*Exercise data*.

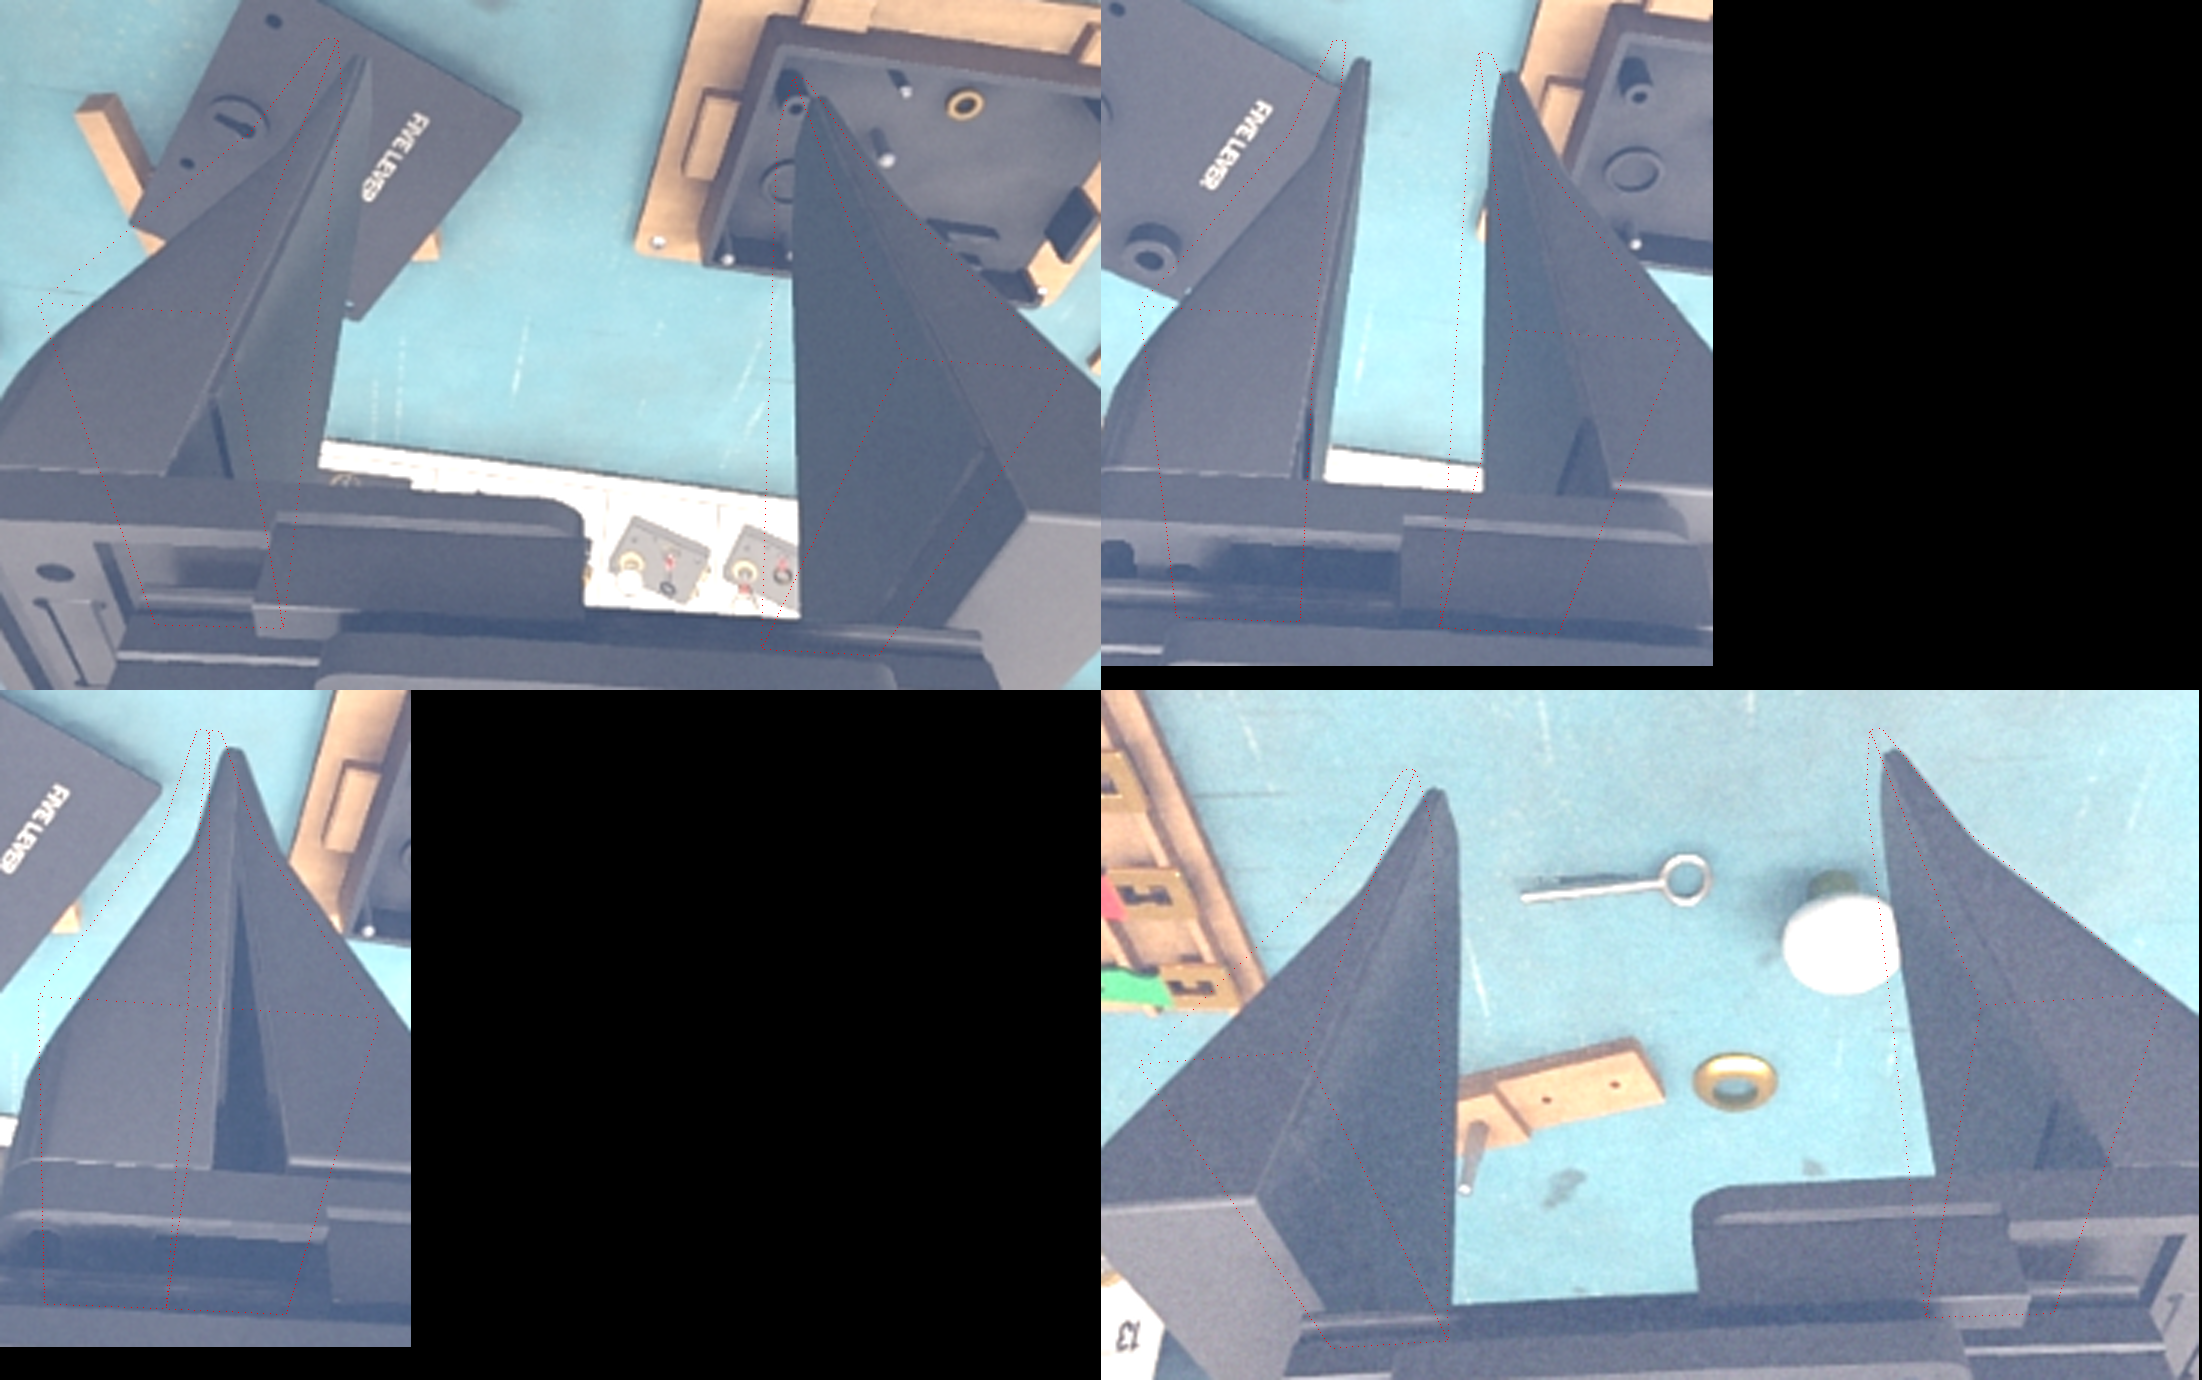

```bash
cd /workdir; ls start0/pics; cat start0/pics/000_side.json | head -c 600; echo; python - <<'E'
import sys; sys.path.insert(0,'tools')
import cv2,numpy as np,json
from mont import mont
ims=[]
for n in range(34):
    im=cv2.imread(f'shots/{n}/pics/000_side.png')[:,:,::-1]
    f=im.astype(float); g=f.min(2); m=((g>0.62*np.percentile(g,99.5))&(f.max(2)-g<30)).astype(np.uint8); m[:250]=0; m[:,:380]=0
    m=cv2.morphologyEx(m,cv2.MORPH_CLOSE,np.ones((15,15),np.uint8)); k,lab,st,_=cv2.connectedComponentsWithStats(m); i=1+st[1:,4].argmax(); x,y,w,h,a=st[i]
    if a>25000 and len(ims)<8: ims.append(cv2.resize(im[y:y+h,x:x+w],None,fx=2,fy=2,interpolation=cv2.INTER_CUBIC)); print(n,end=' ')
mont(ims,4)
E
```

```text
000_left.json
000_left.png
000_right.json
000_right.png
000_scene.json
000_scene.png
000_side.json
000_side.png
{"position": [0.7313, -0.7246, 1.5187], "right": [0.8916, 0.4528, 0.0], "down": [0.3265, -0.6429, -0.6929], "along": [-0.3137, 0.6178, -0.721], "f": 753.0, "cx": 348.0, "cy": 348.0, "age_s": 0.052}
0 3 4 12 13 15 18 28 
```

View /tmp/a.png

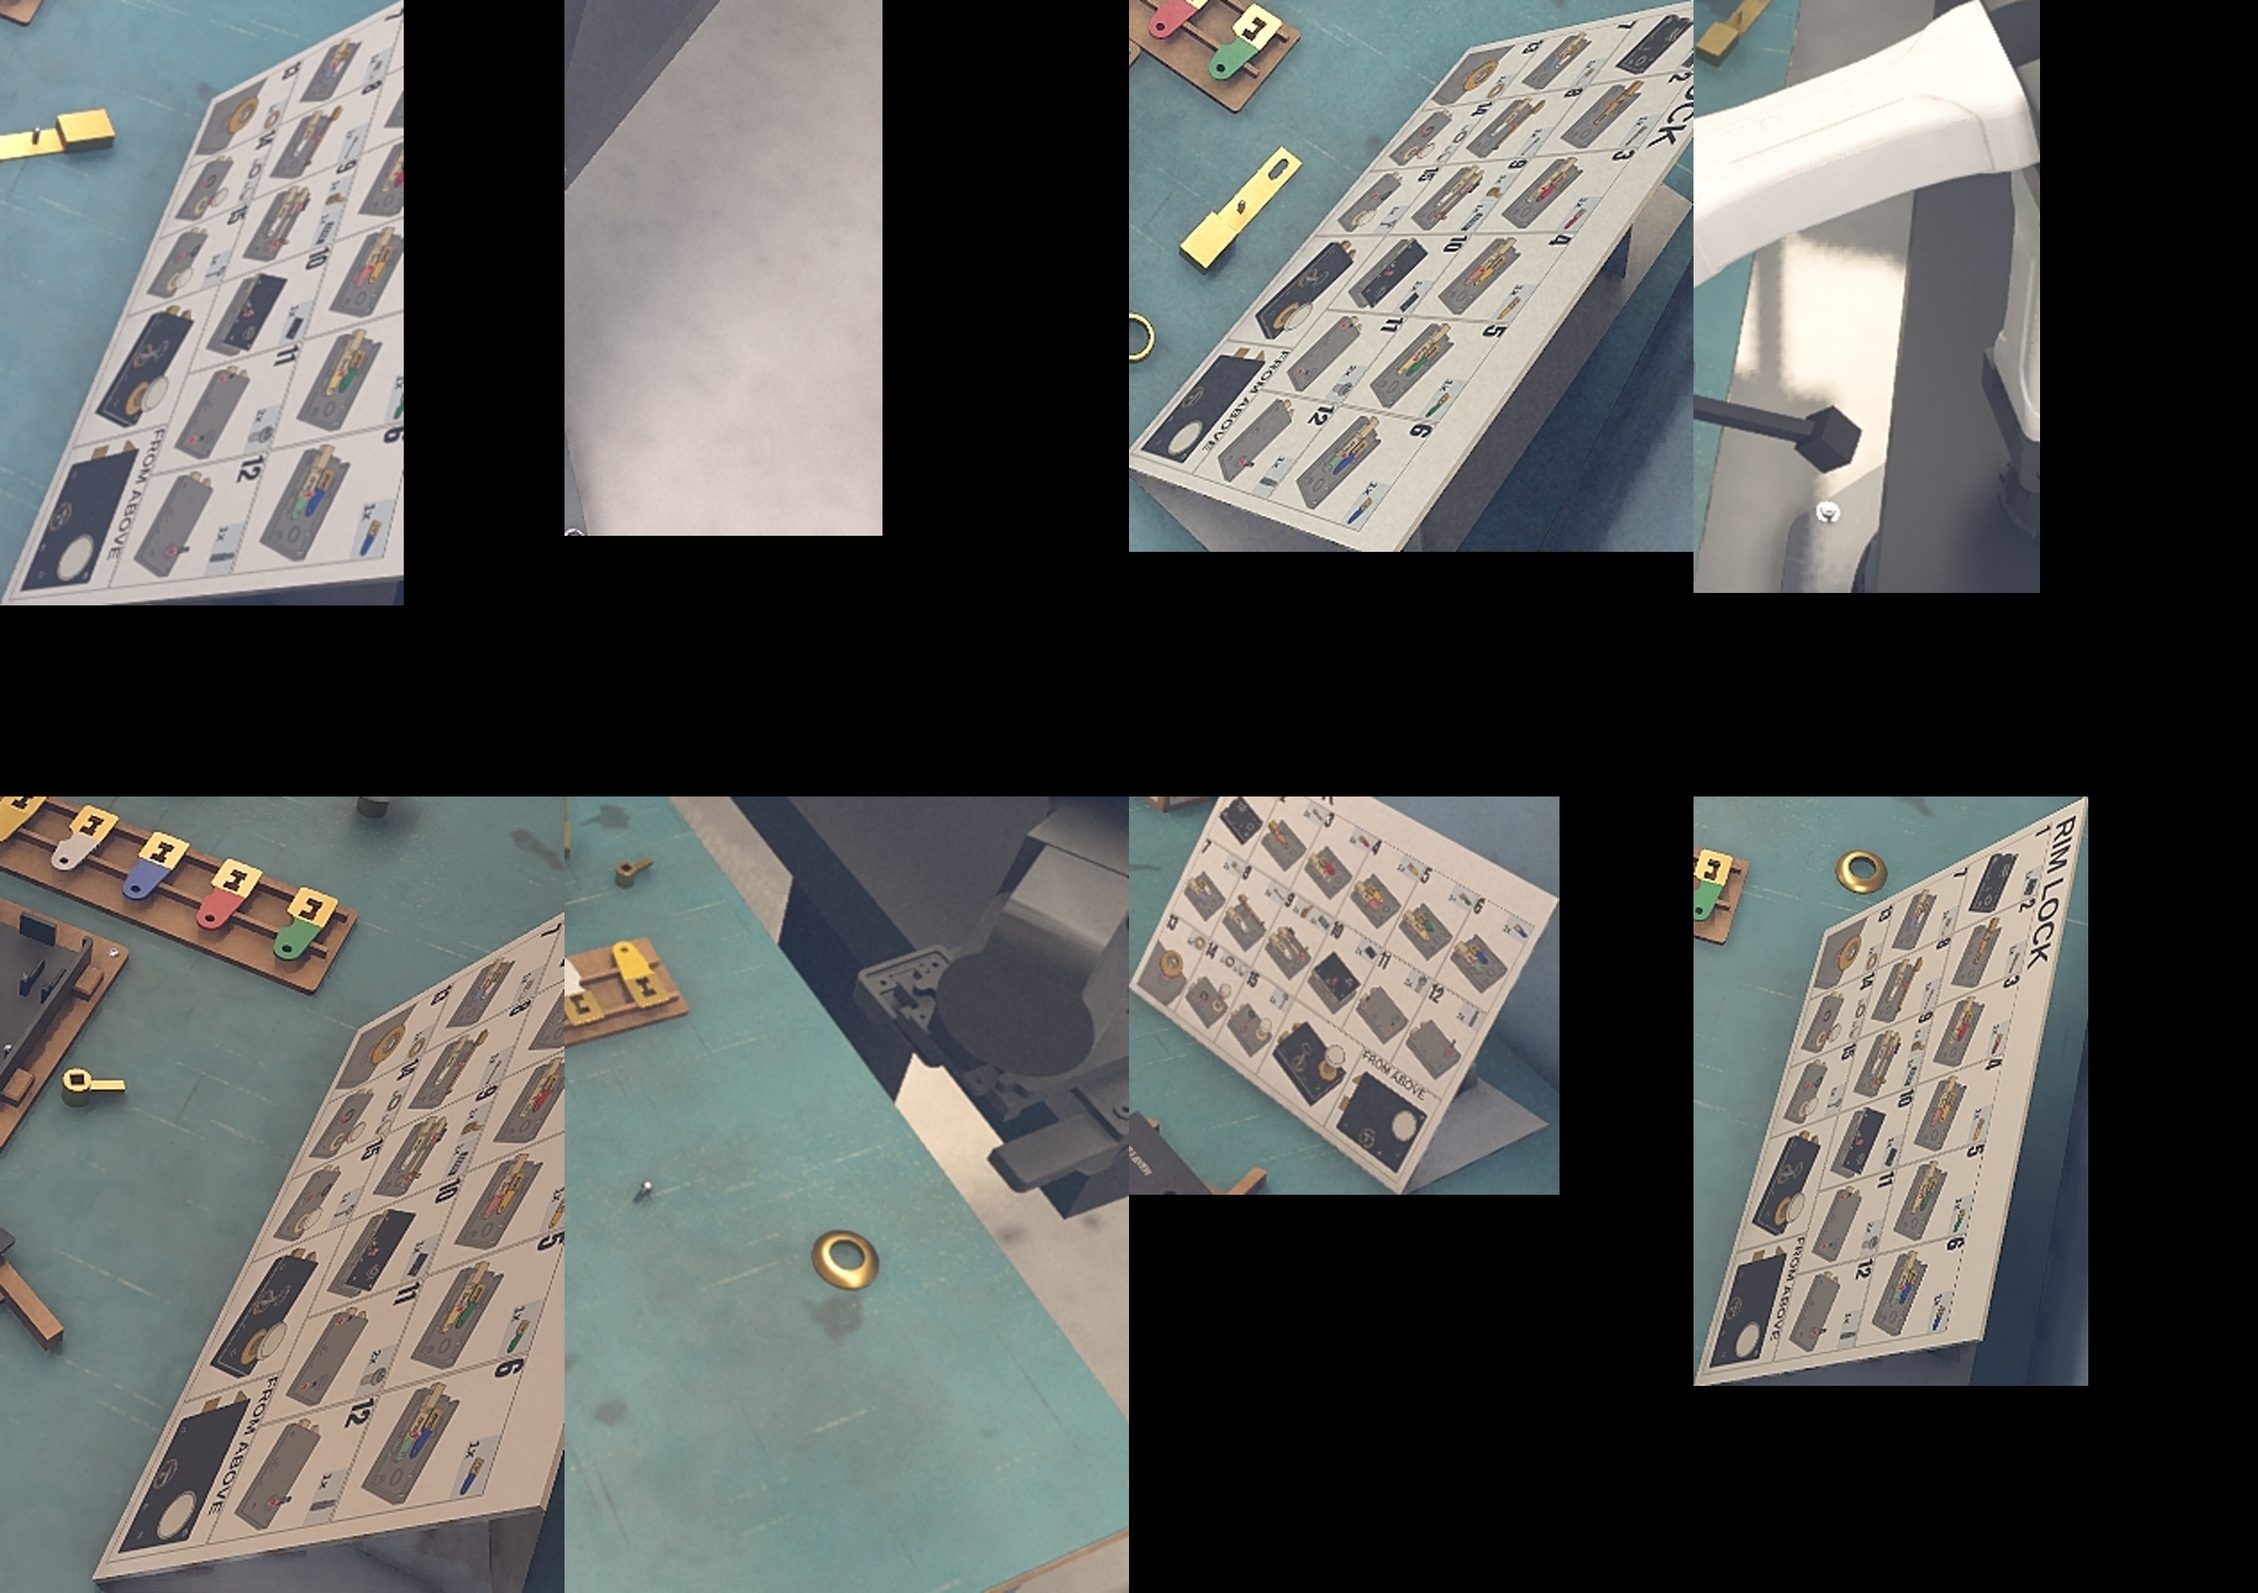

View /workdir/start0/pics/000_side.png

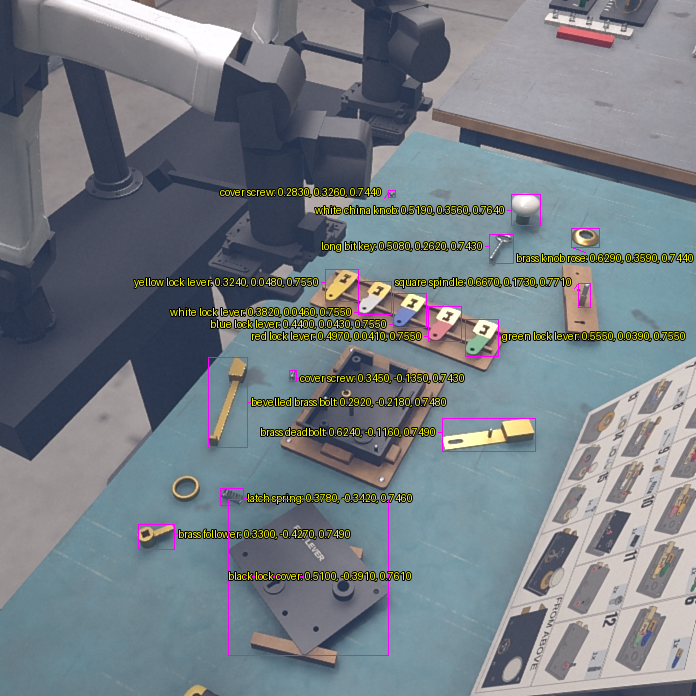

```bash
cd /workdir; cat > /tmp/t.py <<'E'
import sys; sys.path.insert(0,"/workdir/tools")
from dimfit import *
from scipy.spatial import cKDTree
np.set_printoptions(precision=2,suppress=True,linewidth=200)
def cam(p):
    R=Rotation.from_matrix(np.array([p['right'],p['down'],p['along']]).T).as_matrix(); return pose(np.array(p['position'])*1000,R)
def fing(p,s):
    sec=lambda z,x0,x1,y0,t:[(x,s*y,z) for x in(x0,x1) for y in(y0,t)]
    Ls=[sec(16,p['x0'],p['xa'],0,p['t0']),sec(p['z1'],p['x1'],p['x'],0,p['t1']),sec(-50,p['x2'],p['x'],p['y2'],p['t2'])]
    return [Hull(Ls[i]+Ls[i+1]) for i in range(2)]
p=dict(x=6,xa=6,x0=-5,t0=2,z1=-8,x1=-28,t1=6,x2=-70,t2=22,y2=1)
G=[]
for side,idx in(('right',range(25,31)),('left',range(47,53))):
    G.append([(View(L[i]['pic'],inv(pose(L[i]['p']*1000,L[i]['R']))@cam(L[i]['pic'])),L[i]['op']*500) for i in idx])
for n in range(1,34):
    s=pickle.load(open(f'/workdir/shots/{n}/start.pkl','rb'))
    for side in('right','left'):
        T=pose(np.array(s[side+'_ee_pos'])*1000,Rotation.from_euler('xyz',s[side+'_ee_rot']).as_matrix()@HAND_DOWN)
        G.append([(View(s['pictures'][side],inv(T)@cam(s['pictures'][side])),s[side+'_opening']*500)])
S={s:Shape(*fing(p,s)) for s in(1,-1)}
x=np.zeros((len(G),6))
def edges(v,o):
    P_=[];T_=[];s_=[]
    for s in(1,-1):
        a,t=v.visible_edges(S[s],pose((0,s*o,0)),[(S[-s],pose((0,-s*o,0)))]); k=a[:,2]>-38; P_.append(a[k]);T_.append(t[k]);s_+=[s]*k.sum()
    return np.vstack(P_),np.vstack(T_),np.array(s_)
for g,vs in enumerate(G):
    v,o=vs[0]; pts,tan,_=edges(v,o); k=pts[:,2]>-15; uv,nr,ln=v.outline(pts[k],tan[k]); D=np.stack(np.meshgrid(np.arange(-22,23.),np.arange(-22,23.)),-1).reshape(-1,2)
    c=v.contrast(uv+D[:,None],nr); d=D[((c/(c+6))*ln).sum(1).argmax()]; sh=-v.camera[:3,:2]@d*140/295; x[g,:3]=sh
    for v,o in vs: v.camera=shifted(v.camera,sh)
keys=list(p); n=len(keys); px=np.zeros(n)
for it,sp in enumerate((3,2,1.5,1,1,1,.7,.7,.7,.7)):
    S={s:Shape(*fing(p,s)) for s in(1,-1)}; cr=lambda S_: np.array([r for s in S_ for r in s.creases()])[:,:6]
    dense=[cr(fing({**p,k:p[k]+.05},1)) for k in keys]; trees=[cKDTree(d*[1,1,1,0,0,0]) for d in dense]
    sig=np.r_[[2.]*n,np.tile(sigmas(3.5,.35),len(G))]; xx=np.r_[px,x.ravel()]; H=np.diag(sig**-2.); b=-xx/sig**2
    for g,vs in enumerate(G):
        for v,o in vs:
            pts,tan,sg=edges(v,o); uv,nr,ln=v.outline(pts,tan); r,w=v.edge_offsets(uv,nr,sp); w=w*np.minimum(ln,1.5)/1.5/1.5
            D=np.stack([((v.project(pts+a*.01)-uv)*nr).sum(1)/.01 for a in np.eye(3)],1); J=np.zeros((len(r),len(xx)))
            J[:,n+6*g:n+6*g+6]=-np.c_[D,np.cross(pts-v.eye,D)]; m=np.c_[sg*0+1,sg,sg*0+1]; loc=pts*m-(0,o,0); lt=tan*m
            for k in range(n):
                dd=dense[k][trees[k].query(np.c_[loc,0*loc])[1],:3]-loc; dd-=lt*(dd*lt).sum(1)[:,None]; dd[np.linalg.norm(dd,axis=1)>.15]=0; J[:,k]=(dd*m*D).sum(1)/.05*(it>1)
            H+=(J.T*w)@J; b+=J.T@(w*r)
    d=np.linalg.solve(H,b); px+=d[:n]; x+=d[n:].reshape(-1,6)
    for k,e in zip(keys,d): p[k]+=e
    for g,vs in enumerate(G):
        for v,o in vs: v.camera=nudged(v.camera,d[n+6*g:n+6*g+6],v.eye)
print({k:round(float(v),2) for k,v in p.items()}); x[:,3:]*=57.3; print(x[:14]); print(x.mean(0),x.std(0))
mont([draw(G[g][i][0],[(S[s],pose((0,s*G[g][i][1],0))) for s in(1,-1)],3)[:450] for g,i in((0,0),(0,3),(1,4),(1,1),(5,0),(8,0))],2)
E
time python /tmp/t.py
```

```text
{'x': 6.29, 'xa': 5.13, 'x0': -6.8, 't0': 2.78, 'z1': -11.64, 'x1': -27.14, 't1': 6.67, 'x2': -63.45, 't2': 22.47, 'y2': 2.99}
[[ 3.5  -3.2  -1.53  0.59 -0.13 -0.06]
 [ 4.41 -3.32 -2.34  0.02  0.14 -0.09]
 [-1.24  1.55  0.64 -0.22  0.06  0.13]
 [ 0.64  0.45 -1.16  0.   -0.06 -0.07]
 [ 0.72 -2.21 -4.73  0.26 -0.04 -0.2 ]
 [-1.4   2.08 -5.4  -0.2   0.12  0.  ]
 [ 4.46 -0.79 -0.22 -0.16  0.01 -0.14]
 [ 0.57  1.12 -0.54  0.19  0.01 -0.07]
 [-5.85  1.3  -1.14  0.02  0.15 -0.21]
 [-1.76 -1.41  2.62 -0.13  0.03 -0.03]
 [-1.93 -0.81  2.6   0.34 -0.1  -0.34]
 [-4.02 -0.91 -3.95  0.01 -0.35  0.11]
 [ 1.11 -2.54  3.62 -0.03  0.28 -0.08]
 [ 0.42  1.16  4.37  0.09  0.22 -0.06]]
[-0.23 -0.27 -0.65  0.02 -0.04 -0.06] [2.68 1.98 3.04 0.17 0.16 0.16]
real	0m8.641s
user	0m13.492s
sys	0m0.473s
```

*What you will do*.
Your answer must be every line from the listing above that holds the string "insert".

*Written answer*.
import sys; sys.path.insert(0,'tools')
import sys; sys.path.insert(0,"/workdir/tools")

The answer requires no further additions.